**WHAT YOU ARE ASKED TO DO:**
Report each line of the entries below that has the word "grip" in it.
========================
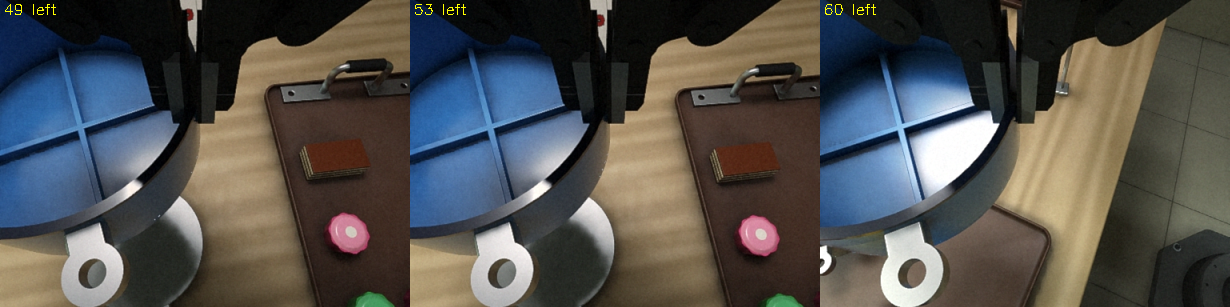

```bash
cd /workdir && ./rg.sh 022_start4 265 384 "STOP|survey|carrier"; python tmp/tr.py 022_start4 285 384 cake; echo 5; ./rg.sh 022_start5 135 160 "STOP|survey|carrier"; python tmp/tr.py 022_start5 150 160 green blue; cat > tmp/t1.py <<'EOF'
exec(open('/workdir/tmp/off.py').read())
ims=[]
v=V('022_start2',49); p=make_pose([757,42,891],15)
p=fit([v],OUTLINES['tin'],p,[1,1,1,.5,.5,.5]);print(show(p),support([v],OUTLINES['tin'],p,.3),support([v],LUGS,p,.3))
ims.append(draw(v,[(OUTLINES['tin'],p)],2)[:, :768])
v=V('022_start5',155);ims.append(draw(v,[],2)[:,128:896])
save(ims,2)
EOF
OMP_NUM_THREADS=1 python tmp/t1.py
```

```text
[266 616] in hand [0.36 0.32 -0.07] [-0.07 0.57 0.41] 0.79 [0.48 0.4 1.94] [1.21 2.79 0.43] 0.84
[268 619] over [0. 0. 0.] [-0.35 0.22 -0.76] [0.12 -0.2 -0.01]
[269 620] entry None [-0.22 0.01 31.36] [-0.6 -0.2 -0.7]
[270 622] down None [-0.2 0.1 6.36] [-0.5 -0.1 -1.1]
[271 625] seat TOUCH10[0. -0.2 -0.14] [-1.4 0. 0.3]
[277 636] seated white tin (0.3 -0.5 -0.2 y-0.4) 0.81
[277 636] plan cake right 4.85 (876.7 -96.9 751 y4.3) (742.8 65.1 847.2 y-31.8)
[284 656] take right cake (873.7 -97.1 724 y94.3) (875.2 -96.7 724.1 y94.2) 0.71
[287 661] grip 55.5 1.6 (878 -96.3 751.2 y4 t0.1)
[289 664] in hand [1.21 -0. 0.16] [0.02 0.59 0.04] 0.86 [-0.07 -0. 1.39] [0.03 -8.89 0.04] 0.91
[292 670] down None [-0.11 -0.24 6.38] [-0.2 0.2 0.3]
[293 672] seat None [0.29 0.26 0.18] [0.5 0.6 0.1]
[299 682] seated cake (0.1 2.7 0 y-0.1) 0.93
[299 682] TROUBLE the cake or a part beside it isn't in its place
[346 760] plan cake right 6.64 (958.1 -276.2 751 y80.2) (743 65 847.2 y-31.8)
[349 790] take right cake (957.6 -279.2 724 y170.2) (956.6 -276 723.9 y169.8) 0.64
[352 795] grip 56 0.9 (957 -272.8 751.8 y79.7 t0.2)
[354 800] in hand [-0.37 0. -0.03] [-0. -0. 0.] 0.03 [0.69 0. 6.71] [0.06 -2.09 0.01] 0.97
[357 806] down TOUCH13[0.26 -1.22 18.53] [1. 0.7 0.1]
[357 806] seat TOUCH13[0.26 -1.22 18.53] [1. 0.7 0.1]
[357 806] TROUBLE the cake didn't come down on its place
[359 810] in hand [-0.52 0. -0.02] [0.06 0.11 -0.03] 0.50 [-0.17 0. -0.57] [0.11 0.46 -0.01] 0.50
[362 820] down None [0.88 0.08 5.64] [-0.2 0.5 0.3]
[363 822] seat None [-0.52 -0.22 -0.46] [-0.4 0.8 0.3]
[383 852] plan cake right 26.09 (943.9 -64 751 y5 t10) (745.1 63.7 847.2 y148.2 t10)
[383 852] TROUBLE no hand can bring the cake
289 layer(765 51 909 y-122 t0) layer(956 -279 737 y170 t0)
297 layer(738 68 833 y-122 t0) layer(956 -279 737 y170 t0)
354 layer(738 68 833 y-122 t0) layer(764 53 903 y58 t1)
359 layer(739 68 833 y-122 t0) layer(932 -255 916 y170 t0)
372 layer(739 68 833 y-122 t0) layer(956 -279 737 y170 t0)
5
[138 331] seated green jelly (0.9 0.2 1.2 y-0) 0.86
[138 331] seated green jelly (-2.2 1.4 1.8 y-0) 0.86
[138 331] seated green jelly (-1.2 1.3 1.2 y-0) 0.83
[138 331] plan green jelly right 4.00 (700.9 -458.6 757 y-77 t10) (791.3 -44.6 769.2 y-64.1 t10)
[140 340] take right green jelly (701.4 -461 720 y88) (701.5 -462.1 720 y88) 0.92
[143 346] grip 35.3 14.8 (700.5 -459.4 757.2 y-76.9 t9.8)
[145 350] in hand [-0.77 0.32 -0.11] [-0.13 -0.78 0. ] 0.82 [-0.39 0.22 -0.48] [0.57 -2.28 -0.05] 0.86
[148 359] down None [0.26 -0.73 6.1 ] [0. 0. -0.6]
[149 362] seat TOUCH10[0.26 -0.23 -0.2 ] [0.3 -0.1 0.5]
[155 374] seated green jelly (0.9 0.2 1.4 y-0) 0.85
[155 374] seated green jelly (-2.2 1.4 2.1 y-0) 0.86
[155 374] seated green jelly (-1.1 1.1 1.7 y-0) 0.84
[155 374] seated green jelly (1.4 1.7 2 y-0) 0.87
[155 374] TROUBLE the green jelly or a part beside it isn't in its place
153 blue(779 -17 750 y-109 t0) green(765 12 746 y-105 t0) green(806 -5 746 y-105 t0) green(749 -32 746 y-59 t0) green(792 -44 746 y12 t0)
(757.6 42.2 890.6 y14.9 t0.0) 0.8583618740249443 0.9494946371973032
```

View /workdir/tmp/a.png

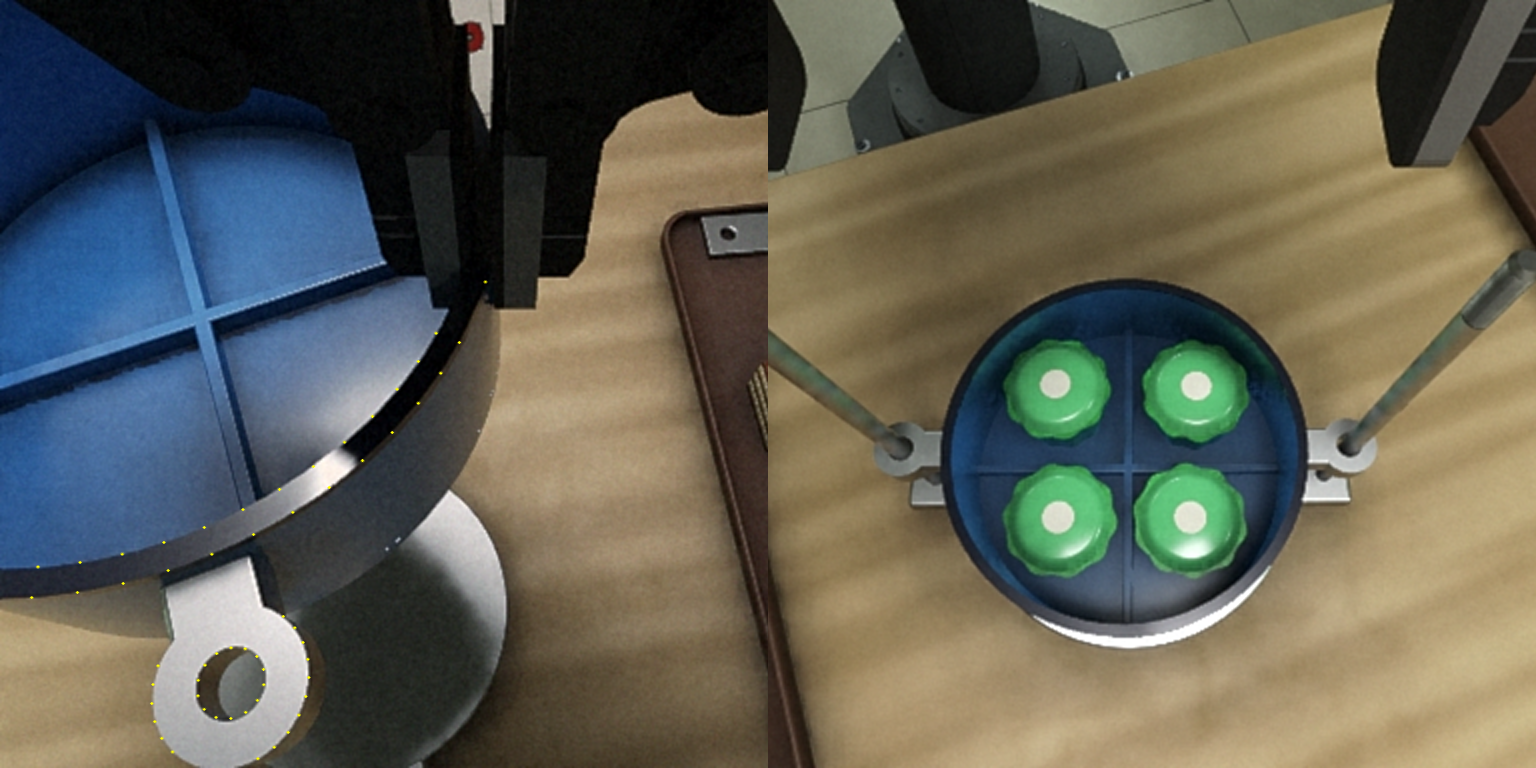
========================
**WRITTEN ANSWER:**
[287 661] grip 55.5 1.6 (878 -96.3 751.2 y4 t0.1)
[352 795] grip 56 0.9 (957 -272.8 751.8 y79.7 t0.2)
[143 346] grip 35.3 14.8 (700.5 -459.4 757.2 y-76.9 t9.8)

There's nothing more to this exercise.